Jade Goody and Media Ethics

Star of reality television show Jade Goody died peacefully in her sleep last Sunday. Goody was made infamous in India by the media for her supposedly racial remarks against Indian actor Shilpa Shetty during the shooting of the British version of the reality show Celebrity Big Brother in 2007. She was detected with cervical cancer while she was taking part in the shooting of the Indian version of the show during August last year. Since then, media all over the world and especially in Britain have been subjecting her to close scrutiny and glare, at time even intruding in her personal life.The progress of her illness was chronicled in detail in the media.

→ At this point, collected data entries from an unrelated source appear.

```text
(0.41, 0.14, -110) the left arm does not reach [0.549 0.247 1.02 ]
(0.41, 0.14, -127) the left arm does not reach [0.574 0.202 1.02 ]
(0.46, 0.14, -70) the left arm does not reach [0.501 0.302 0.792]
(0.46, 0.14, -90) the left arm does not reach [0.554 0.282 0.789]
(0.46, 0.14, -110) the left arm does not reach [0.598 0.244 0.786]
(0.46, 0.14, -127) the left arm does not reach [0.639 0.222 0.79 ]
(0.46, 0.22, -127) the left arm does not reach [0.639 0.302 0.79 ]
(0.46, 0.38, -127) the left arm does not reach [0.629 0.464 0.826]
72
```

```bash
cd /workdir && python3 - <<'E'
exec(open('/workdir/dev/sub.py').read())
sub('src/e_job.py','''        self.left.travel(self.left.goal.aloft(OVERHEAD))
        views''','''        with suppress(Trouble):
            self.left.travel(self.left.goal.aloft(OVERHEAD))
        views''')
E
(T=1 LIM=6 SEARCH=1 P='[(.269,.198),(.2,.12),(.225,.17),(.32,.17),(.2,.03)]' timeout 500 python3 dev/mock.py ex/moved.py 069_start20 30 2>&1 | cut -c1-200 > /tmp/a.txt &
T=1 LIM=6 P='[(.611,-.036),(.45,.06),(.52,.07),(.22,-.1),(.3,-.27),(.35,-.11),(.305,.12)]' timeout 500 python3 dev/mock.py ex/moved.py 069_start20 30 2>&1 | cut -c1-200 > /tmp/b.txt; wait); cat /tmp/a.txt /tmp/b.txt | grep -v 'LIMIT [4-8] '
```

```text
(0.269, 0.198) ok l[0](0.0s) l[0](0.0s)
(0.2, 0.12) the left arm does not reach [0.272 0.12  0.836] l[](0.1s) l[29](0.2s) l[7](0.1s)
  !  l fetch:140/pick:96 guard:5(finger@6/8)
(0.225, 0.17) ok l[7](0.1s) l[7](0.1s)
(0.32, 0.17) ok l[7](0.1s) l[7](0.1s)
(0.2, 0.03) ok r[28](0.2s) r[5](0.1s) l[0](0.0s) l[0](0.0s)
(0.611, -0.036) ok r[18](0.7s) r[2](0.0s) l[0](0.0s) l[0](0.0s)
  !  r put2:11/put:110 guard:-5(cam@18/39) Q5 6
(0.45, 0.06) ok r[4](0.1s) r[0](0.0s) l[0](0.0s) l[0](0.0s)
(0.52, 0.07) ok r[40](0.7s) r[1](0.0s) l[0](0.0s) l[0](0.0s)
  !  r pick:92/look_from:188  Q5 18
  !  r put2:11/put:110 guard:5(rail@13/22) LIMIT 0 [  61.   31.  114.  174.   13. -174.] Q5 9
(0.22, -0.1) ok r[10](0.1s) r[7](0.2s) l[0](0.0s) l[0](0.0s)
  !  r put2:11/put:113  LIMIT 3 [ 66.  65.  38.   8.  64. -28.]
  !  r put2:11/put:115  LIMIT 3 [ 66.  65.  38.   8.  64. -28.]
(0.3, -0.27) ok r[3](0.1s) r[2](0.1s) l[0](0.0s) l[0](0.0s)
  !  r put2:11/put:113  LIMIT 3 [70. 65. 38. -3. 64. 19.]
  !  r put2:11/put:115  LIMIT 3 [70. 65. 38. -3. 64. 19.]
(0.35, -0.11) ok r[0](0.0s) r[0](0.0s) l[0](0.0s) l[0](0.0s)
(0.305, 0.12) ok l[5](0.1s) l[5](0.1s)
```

It is appallingly sad to hear someone as young as twenty-seven dying of cancer. It was equally sad to observe the role media played during her painful and excruciating seven-month personal fight against cancer and her wretched attempt to get whatever was left of her life together. Goody was inching towards certain death as the British tabloids splashed their front pages with every minute details of her personal life. She was a regular item as the weather report. Media around the world more or less followed the pattern although news about her was not as frequent as in the British media. There was no second thought while writing about Goody. The terrific fact that someone is dying slowly being completely aware of it has completely failed to have any imprint on the media.
Death is certain; it will catch up with all of us one day. Death is also very personal. Still, we try to avoid it and possibly try to evade it. How many people have the courage to stare at death with calm, composed resilience? How difficult it is to accept death; when it is not someone else’s but one’s own? How does one prepare knowing that sooner than later she is going to die? Is it ethical to put her under public glare and scrutiny every day in the name of reporting and remind her of the impending death every moment till she dies? Does she not have the right to fight her own battle in peace without being subjected to public judgment for every single act? The media was not sure.

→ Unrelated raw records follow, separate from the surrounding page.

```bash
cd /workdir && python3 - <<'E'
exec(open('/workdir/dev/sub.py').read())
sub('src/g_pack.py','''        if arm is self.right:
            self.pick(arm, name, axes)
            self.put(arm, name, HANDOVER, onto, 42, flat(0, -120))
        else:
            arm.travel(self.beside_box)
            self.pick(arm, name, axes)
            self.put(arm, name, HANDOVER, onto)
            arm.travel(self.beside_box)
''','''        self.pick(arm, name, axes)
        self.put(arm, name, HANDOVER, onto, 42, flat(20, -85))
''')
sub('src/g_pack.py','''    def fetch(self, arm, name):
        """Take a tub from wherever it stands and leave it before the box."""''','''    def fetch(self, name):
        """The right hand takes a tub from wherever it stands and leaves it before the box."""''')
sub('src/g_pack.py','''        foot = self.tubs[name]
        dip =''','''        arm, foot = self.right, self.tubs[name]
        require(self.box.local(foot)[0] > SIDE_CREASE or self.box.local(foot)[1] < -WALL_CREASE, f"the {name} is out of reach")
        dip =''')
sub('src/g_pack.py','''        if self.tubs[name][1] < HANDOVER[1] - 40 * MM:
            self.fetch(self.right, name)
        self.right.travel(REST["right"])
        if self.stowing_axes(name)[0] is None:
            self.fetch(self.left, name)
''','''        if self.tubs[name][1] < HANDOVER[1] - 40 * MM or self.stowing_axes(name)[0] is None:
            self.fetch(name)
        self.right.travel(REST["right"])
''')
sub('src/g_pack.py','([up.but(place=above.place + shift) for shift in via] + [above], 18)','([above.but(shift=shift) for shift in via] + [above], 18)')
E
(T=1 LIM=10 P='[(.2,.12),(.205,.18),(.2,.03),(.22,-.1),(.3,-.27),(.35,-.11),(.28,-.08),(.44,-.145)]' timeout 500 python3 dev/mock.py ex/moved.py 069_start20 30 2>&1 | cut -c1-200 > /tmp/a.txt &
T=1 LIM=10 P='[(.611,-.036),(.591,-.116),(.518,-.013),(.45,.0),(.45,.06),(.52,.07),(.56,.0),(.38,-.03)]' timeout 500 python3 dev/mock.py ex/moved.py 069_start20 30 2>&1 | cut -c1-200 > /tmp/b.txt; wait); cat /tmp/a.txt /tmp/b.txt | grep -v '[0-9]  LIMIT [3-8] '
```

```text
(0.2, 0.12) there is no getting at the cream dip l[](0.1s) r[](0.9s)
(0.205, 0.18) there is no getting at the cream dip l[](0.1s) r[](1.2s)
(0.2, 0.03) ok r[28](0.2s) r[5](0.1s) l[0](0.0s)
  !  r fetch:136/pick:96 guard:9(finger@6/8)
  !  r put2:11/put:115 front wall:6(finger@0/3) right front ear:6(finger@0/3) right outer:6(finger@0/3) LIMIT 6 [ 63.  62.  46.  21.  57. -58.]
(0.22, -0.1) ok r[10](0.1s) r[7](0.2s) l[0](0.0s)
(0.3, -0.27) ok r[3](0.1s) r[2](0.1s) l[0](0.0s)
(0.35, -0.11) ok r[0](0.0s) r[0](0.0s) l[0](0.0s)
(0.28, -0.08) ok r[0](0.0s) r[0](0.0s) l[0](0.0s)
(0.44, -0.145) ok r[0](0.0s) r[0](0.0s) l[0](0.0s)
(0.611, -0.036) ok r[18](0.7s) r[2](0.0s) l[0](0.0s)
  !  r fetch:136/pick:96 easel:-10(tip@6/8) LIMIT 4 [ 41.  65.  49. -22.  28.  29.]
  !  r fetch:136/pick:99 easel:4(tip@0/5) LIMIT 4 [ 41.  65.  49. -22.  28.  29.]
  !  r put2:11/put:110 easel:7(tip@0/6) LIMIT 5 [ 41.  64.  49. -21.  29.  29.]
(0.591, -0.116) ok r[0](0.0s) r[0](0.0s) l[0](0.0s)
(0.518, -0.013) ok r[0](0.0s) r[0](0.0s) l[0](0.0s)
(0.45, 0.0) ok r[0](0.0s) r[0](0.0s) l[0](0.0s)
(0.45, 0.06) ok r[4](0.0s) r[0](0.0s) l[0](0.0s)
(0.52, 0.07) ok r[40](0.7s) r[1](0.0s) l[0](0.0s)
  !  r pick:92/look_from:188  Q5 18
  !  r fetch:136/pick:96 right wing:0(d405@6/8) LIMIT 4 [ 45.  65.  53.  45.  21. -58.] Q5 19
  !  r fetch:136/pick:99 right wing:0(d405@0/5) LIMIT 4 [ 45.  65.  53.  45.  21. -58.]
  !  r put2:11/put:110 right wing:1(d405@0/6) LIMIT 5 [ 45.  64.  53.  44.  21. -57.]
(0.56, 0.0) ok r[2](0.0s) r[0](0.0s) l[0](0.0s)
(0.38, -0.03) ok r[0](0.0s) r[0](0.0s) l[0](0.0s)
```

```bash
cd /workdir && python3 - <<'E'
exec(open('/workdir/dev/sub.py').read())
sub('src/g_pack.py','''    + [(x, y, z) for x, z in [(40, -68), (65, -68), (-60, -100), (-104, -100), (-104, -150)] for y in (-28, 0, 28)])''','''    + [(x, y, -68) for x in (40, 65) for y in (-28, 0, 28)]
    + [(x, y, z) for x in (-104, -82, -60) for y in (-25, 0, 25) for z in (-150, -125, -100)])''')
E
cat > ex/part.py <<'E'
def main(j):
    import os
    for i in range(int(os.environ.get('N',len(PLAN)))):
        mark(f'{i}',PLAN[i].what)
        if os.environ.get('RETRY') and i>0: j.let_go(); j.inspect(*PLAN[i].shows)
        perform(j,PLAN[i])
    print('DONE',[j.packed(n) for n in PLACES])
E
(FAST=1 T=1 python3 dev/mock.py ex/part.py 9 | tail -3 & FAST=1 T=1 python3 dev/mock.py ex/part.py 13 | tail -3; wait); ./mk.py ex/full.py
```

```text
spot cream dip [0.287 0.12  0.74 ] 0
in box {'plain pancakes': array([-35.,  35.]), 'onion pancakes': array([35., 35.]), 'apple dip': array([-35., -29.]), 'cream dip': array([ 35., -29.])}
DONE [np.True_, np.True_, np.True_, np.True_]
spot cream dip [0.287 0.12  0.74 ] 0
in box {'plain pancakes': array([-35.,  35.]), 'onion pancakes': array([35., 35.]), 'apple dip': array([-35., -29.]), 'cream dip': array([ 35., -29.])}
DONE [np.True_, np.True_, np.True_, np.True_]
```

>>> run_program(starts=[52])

Goody and her family appeared to be more than willing to help media report her march towards death.She underwent surgery and chemotherapy in the public eye — filming part of the experience. She confessed she was doing it to raise money for her children. "People will say I'm doing this for money," she said. "And they're right, I am. But not to buy flash cars or big houses — it's for my sons' future if I'm not here. I don't want my kids to have the same miserable, drug-blighted, poverty-stricken childhood I did." But her mother Jackiey Budden told reporters Sunday: "Family and friends would like privacy at last."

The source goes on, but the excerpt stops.